This study demonstrated that that CXL results in a statistically significant reduction in corneal permeability compared with untreated corneas. Chronic compromise of nutrient diffusion through the cornea might be expected to impact the health of its cellular constituents, particularly if these are already weakened due to other causes such as surgery, disease, or pharmacologic toxicity. Additionally, as demonstrated herein, patients undergoing CXL will likely achieve less intraocular penetration of topically applied medications over a given time period when compared with other patients. The cross-links created by CXL appear to be affecting permeability in the same fashion as those resulting from nonenzymatic glycation.17
It seems likely that regardless of the specifics of the chemical reaction that create the bonds between collagen fibrils, the effect on the matrix properties will be the same, namely a reduction in permeability along with the expected increase in stiffness. Indeed, for the same solute (fluorescein), the reduction in permeability associated with CXL in our ex vivo assay is similar in magnitude to that resulting from glycation.17
In this study, corneal permeability was quantified approximately 3 to 6 weeks after CXL (mean 18 days for the ex vivo assay and 43 days for the in vivo assay). It is known that the stroma continues to undergo structural and cellular changes for months after treatment.24
Therefore, it seems possible that the permeability of the tissue varies somewhat in conjunction with these evolving changes and that the findings of our study reflect the matrix properties at a given time point during this posttreatment healing process. Nevertheless, because the mechanical effects seen early after treatment persist over a prolonged follow-up period,8
it is likely the changes in the collagen network of the stroma are lasting. Because the latter effects are thought to be responsible for the reduction in permeability after CXL, it seems probable that the permeability effect also persists. This could be confirmed by further studies with longer-term follow-up.

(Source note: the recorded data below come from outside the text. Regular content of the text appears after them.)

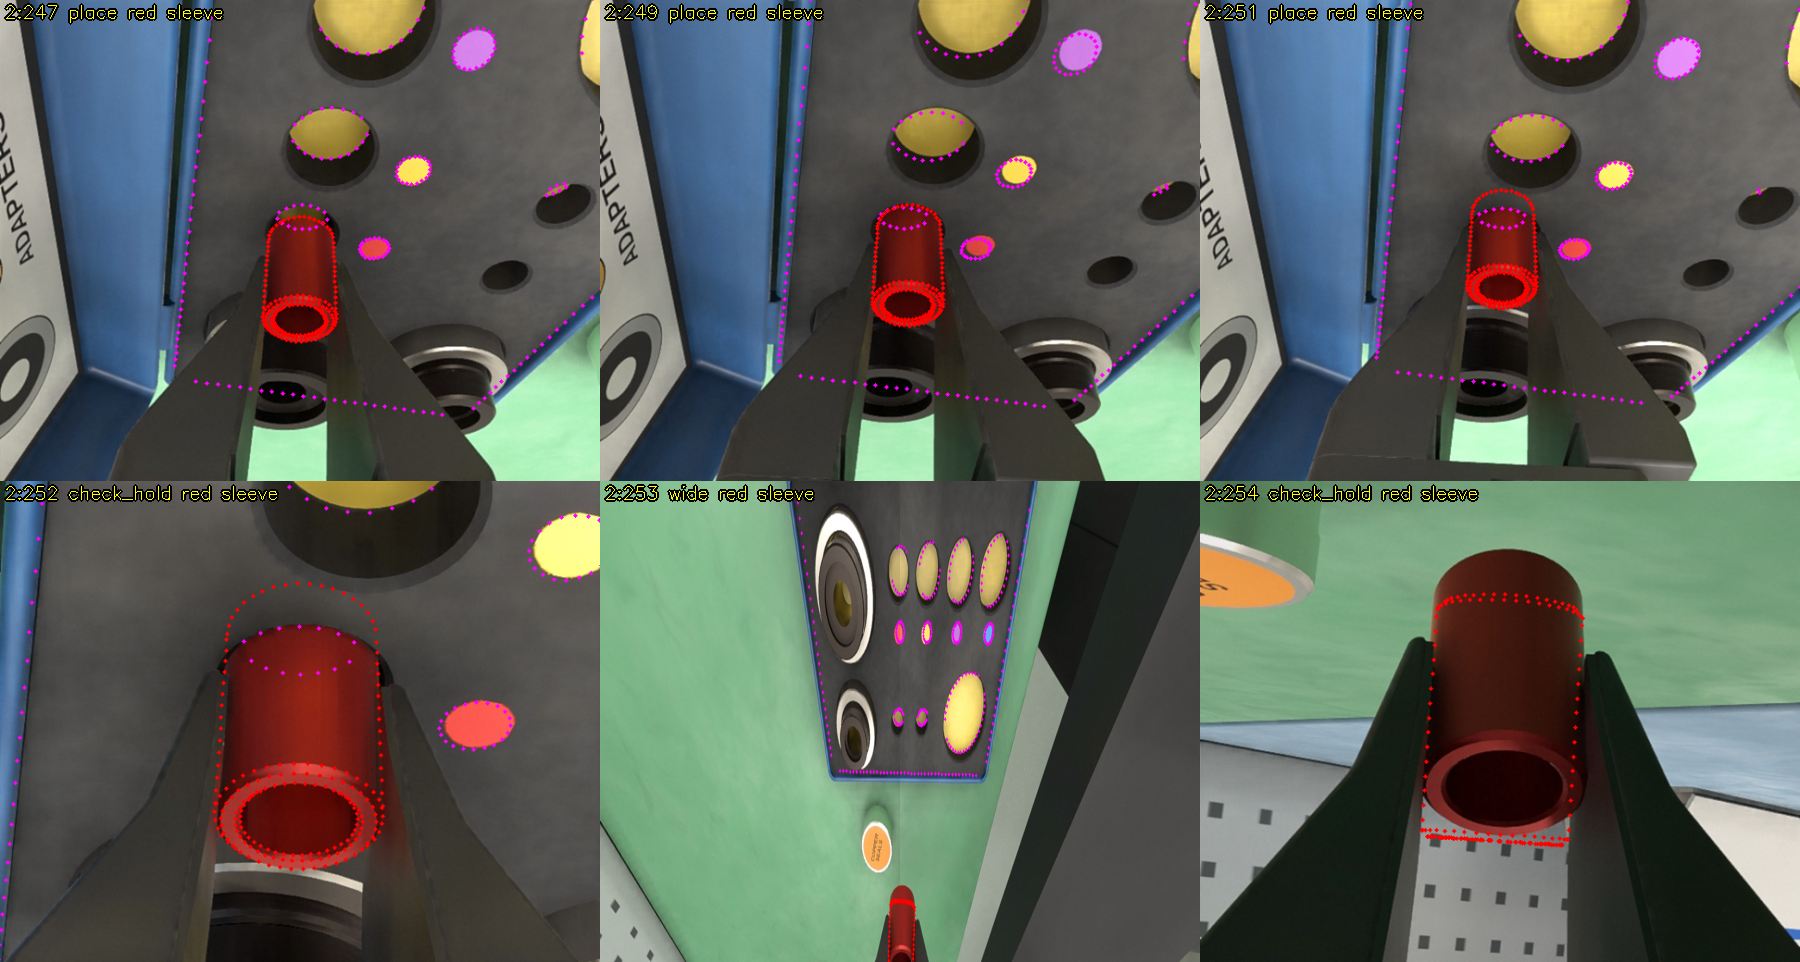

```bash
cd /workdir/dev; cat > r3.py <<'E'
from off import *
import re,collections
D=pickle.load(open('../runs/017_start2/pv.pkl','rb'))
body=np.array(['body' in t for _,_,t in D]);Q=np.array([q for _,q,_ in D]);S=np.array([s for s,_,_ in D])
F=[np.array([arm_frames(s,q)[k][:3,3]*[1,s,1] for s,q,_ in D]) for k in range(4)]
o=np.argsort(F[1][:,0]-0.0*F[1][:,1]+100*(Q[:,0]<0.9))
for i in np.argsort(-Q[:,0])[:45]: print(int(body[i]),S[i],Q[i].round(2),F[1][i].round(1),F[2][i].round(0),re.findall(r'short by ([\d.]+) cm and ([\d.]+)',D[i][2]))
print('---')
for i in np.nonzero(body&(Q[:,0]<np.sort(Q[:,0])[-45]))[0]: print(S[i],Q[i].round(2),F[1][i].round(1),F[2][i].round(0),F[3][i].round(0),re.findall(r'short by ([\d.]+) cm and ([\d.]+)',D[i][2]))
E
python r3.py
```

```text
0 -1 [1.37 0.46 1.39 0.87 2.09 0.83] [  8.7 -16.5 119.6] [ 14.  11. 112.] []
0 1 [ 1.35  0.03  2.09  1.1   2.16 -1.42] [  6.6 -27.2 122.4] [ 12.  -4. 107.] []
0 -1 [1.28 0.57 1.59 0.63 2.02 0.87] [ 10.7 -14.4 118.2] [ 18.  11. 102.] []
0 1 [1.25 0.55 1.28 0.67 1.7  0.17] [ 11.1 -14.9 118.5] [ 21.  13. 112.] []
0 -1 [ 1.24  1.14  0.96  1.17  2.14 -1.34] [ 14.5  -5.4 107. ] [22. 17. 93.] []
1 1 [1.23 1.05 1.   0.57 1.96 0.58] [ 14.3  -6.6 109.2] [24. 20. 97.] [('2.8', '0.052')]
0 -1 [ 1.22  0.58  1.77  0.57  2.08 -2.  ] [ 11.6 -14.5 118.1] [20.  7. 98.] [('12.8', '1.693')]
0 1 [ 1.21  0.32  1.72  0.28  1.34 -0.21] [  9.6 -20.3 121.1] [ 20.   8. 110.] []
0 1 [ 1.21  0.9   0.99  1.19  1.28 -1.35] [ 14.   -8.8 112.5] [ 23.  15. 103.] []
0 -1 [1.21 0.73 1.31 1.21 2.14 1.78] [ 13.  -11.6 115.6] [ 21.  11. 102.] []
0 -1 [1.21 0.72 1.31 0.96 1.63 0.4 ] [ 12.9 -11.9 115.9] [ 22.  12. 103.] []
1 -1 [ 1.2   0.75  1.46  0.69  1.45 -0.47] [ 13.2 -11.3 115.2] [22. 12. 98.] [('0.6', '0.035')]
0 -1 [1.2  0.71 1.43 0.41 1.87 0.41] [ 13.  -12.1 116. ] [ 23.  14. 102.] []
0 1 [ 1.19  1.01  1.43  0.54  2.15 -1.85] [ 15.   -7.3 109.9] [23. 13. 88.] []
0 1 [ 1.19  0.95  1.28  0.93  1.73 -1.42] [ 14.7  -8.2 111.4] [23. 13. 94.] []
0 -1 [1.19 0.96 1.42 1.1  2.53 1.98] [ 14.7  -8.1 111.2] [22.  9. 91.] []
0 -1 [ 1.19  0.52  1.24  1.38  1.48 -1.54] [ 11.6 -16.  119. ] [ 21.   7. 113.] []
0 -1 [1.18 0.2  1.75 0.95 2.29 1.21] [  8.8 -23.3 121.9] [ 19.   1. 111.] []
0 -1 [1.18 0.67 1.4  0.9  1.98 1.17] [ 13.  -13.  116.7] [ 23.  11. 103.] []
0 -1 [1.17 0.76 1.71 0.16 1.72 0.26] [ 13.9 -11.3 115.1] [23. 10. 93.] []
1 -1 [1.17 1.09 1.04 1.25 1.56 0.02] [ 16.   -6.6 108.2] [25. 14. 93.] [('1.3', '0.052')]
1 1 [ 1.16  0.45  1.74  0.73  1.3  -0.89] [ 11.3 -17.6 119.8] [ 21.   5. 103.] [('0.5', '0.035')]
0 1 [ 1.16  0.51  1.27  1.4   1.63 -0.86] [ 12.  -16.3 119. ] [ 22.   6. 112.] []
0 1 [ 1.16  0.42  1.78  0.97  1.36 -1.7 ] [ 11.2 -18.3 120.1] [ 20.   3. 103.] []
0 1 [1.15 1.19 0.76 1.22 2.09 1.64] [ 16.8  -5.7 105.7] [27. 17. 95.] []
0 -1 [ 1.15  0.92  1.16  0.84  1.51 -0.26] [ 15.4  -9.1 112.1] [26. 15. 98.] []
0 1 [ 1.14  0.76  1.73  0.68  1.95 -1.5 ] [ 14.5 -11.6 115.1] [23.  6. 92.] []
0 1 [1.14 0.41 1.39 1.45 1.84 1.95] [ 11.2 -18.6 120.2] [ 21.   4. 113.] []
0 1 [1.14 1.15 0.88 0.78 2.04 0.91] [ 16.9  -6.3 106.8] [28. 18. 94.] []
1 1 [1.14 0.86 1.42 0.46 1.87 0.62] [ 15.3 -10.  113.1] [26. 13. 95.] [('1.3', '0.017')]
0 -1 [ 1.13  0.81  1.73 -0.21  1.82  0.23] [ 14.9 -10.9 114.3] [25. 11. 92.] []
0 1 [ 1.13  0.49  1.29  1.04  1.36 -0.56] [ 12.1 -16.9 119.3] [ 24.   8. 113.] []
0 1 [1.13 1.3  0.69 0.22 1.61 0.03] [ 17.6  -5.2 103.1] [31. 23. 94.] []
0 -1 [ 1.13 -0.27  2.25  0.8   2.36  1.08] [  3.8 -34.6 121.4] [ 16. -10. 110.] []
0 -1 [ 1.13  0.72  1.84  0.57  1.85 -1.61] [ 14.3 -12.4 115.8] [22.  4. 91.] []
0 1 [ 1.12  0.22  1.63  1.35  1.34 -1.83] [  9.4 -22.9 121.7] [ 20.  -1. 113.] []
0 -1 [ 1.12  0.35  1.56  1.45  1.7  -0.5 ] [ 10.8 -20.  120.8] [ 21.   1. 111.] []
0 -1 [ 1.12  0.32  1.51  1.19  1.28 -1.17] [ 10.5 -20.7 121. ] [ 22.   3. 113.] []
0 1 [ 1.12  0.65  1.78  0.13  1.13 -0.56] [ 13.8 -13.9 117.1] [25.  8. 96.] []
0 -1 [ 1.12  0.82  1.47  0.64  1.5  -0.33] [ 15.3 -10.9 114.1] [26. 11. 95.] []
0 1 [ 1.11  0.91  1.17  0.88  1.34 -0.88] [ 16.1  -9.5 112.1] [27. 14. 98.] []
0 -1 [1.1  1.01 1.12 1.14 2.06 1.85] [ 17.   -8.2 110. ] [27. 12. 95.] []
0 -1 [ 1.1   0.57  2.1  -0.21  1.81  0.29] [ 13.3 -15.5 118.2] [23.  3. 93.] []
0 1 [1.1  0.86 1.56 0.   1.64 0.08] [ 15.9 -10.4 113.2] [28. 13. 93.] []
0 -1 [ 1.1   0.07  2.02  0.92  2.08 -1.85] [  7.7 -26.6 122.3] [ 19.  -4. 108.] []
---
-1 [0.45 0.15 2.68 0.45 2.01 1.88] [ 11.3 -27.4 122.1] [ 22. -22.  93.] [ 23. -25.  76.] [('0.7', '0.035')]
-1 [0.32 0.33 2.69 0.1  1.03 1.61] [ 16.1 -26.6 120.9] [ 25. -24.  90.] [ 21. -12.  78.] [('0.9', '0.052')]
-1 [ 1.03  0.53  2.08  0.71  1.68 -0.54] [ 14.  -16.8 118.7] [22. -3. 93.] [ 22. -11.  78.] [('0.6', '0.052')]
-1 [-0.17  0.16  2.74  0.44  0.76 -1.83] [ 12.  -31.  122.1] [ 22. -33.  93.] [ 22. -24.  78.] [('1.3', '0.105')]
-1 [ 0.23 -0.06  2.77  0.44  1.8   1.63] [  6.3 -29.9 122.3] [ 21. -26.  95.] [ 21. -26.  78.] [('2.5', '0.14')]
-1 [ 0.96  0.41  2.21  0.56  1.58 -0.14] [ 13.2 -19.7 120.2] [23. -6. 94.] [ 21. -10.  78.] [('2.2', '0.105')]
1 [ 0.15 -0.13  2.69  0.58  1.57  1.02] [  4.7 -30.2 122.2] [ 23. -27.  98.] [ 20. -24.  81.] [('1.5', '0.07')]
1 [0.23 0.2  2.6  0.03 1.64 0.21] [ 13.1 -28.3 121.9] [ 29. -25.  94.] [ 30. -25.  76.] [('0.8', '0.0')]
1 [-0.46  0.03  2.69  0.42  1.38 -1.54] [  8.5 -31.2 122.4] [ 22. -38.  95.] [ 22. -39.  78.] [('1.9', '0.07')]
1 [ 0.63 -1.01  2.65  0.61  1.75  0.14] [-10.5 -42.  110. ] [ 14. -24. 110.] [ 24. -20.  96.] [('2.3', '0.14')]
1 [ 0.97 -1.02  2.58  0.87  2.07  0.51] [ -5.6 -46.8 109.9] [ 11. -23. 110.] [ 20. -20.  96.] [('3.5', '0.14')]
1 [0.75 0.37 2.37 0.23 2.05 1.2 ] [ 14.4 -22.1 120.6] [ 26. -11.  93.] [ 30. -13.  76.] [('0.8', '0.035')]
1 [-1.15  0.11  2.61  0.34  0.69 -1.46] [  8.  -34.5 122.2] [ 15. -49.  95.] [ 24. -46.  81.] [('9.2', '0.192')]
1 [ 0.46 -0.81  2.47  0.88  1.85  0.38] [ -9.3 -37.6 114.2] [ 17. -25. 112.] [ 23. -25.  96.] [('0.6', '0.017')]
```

An additional limitation of the experimental methods in this study is that two different systems were used to deliver the ultraviolet irradiance for the cross-linking reaction in the cornea. The in vivo permeability assay was performed in rabbits treated at a standard dose with the UV-X light source system, which is commonly used in patients at the present time, whereas the ex vivo permeability testing was performed on corneas that had been treated at a dose that was 33% lower and using a diode array assembled in the laboratory, before we were able to obtain the UV-X system. The fact that statistically significant reductions in corneal permeability were detected in both instances strengthens the conclusion of the study by confirming that the effect is independent of the diode arrangement that delivered the ultraviolet energy. Future studies using the rabbit model could determine whether a dose-response effect for CXL's effect on corneal permeability exists, as has been seen in corneas cross-linked with glycation.17
Finally, a riboflavin-only control group, in which corneas are not exposed to any ultraviolet irradiation at all, could be used in future studies to provide additional evidence that the corneal cross-linking, rather than an independent effect of riboflavin, is responsible for the permeability reduction seen with CXL.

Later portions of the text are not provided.